Человек в по-настоящему плохом настроении не хочет из него выходить. Все-таки я отменная лентяйка, не будет мне в жизни счастья! Последний надрывом драла досада на все. Досада, горечь и ежеминутное желание разрыдаться. Жизнь снова начала казаться беспросветной, затасканно – запакованной, как ненавистной мне осенью, грязной, сырой и серой осенью. Маска сознания искажалась краской судеб, принимала уродливые очертания беспросветности, упадка. Обычно я выдумала себе трагедию на пустом месте, расплескивалась в воображаемых конфликтах и крушениях, мнила себя героиней множества фильмов, про себя придумывала остроумные реплики и эффектные ходы… Но вот произошла настоящая драма, первая в моей жизни. И я упивалась ей.
Моя любовь останется выдержанным, сцеженным, очищенным, лишенным мелочности проявлением, которым страдают отзывчивые люди.

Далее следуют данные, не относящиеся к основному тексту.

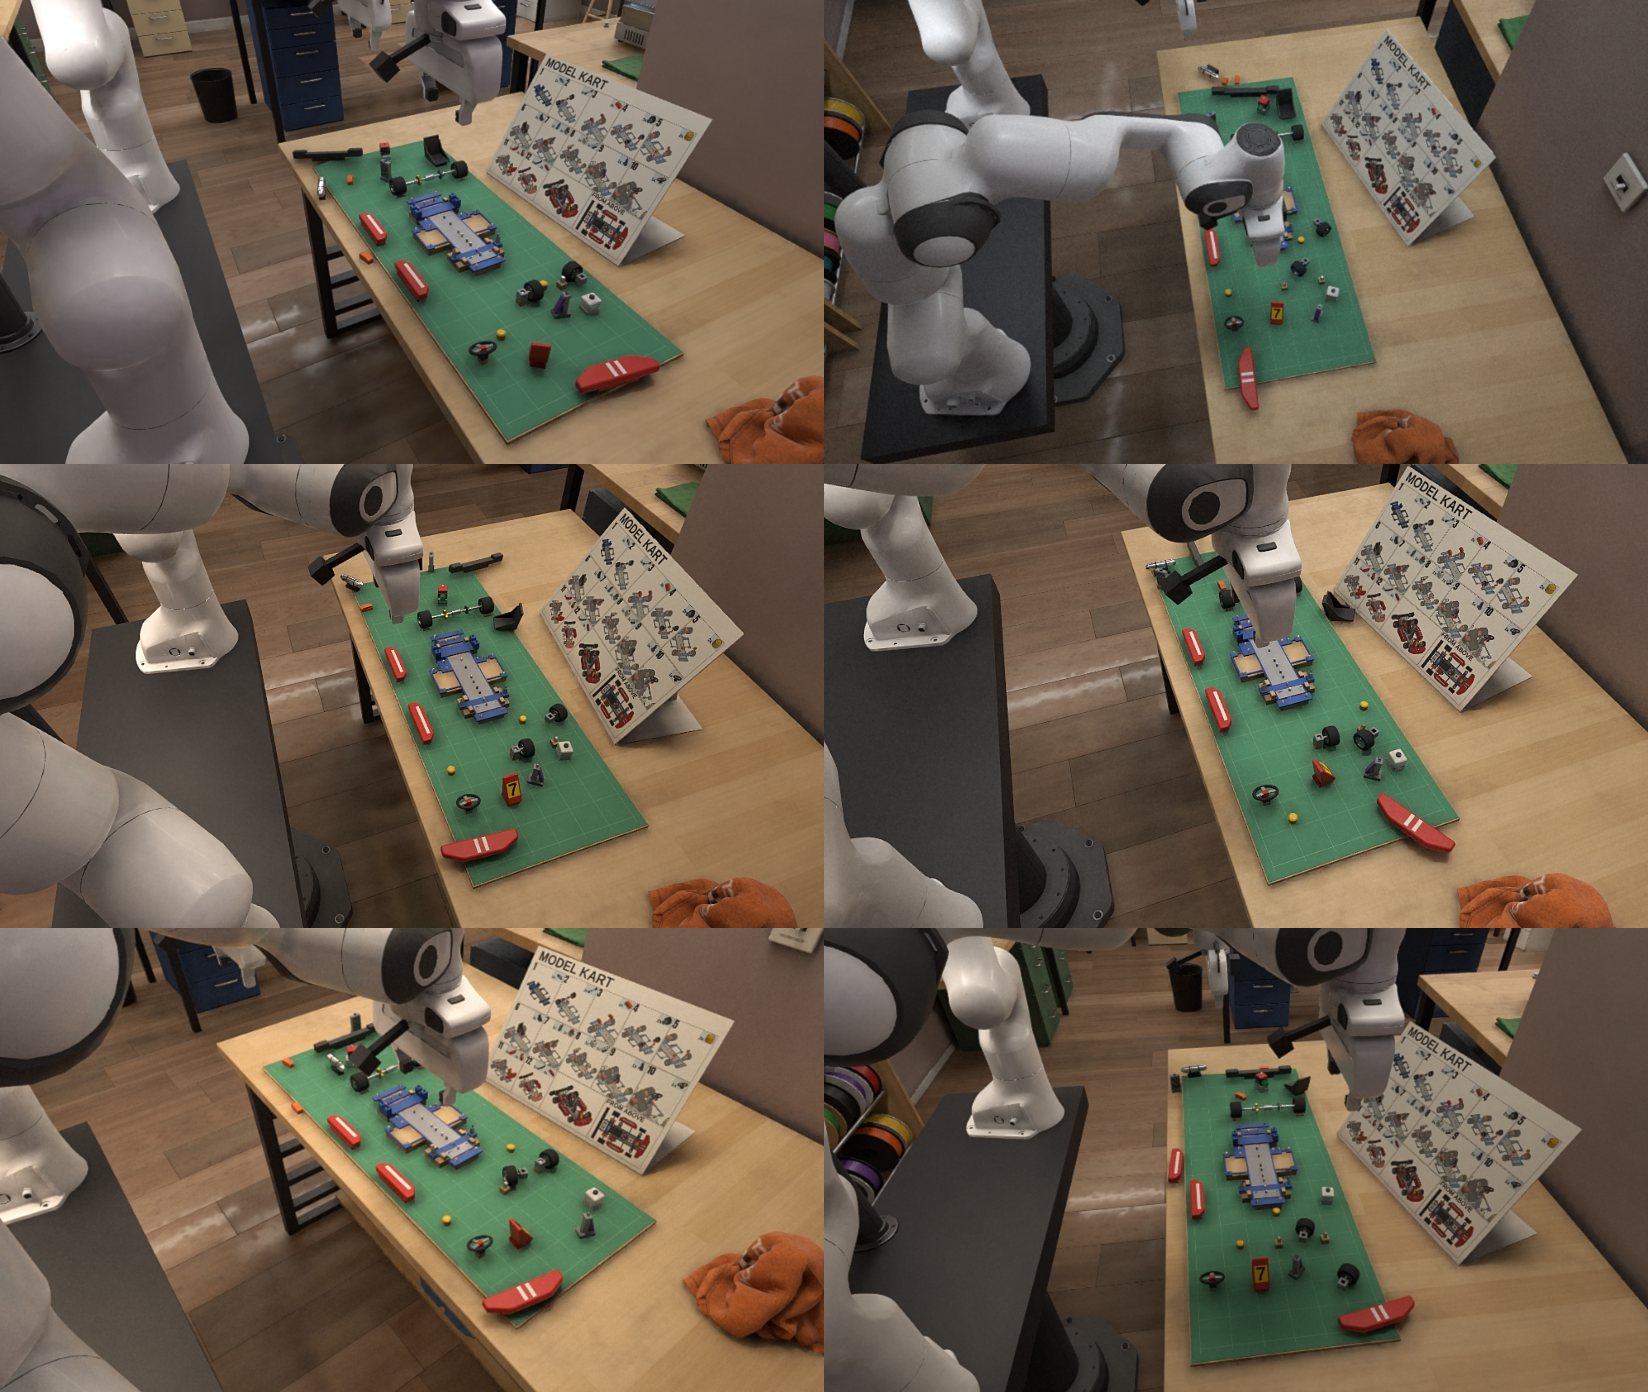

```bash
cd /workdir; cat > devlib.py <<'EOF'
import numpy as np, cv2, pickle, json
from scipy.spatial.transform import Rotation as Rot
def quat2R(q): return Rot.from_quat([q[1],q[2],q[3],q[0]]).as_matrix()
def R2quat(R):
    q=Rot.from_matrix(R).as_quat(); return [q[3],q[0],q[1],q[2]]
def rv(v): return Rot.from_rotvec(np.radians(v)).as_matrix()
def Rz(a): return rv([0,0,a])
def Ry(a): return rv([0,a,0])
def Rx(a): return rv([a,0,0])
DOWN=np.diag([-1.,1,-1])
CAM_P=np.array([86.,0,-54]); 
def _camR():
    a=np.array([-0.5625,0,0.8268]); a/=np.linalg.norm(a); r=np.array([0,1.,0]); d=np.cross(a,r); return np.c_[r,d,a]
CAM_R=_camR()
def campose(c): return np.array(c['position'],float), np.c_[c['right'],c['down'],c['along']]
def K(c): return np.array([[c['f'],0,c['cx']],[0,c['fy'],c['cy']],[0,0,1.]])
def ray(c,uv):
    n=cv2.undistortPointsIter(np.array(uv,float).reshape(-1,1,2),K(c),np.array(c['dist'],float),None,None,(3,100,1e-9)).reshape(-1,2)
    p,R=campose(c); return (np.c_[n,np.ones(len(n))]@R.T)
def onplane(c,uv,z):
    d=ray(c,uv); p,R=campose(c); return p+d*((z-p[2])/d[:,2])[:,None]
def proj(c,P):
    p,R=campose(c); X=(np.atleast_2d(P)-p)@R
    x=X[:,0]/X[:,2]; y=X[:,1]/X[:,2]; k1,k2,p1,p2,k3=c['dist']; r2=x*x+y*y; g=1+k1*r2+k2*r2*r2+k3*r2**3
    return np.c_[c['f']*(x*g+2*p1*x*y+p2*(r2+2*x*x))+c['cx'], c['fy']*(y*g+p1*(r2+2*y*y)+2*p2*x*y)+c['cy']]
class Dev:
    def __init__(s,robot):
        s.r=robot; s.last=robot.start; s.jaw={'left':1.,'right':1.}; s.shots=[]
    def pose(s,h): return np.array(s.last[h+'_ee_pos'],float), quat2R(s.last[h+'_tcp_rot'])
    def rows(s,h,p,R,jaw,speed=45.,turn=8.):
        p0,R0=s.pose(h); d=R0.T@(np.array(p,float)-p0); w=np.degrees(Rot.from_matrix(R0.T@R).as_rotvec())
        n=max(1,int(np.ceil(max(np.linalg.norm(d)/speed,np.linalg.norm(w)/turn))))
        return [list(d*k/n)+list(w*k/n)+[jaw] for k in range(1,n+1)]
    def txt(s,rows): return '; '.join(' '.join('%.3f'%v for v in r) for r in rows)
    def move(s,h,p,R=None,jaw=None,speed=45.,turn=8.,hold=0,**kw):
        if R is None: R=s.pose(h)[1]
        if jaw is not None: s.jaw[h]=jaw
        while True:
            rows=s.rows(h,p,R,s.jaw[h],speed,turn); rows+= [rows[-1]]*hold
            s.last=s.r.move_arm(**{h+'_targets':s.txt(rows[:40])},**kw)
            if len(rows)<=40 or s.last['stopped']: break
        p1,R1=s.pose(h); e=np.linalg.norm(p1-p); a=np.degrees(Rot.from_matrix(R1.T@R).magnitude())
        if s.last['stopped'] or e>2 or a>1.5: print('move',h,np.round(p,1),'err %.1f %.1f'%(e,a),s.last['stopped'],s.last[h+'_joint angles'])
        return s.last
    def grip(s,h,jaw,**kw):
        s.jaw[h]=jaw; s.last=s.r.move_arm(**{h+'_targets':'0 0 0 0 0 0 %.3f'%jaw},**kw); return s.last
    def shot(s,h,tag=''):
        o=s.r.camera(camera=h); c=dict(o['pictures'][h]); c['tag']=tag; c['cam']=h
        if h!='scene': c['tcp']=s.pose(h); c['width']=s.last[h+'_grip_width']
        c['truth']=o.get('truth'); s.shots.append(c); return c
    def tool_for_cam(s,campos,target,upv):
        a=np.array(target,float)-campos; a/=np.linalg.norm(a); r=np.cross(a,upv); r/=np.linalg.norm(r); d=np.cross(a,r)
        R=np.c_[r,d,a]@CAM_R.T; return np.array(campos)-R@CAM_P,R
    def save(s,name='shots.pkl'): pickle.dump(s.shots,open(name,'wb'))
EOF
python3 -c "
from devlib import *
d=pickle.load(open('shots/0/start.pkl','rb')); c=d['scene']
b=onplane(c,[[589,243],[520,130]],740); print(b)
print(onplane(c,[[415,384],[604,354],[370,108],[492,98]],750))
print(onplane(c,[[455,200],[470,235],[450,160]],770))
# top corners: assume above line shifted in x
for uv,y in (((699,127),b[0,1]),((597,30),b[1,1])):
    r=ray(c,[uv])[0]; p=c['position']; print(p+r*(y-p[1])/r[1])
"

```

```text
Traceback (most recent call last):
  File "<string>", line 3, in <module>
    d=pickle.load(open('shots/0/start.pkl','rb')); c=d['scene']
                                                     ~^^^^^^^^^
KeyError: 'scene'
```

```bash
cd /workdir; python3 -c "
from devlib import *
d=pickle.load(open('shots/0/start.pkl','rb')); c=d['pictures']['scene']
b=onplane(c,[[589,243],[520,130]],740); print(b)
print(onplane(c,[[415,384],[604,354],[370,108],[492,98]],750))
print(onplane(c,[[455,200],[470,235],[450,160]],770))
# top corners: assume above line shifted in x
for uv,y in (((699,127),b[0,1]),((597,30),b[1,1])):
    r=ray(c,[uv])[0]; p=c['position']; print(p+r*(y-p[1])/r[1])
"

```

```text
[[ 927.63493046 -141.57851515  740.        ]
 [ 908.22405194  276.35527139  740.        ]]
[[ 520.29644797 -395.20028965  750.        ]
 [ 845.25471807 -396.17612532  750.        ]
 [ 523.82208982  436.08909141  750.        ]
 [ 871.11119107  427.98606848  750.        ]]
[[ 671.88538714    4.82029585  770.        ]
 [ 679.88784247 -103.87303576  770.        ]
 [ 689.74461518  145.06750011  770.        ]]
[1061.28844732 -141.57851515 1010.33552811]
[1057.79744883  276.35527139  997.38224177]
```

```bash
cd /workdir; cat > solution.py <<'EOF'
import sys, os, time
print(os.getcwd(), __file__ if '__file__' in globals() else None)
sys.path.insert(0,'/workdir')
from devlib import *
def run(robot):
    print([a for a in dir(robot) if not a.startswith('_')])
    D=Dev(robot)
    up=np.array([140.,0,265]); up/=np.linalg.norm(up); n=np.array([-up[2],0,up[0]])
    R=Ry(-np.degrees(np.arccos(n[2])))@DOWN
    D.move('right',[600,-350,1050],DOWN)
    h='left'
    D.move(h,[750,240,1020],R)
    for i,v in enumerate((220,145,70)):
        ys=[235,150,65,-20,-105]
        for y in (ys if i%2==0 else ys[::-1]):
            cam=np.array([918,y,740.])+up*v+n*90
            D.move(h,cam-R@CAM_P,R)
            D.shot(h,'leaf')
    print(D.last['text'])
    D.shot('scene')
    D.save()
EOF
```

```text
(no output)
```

Мне хотелось разорваться и выплеснуть на бумагу поток, бомбежку мыслей-красок. Подушки его запаха, слепившиеся от непостижимости и сладости происходящего чувства… Его уступающая улыбка эхом отдавалась глубоко в животе. «Человек, заточенный под красоту, везде ее увидит», – однажды сказал Илья обо мне. Он говорил много удивительных вещей, настолько точных и близких очертаниям моим еще не сформированным мыслей, что я приходила в восторг.
Он теперь был в затылке всех рослых мужчин на одной асфальтовой дорожке со мной. Даже случайности часто закономерны в видимой хаотичности. Они рождаются в голове, но придать им огранку непросто.
Сознание того, что я никчемная бездарность, ничего не добьюсь и всю жизнь буду на вторых ролях, подняло меня на ноги. Уныло оглядев себя в телефоне, я решила, что для депрессии (почему вообще этим сложным медицинским термином кличут все от плохого настроения до обыкновенного раскисания из-за неудач?) выгляжу неплохо. Никаких прыщей, челка довольно приличная, ресницы успели восстановиться благодаря бальзаму, которым я пользовалась… Хорошо, что я не такая уж страшная, можно подвести глаза и спокойно выйти на улицу, никто не шарахнется. Да и подростковую неуверенность я оставила позади. В моем стареньком поцарапанном вдоль и поперек плейере, выпрыгивающем под машины при извлечении из кармана, заурчала Эми Вайнхаус, и я преисполнилась кристального чувства наития. Она вытягивала, хватала меня своим вокалом.
Как это неизменно тяжело, дико… Сердце воет, бродит, и так хочется склеить все, вернуть назад… Эта боль в груди, необратимость, желание сбежать, вырвать, остановить происходящее. Набрать тысячи раз виденный номер и просто сказать: «Прости, вернись…» Или написать огромную пышущую обидой и молчаливым криком смс, а потом поплакать слезами очищения и перспектив, зная, что все утряслось…
Но теперь я не могла сделать это самое простое, не могла гипнотизировать телефон и поминутно вздрагивать от малейшего шороха. Я сама перечеркнула это в порыве благородства. Это было потакание моему страху вести обычную размеренную жизнь моего поколения – жизнь в интернете и бесплодном повторении судеб родителей.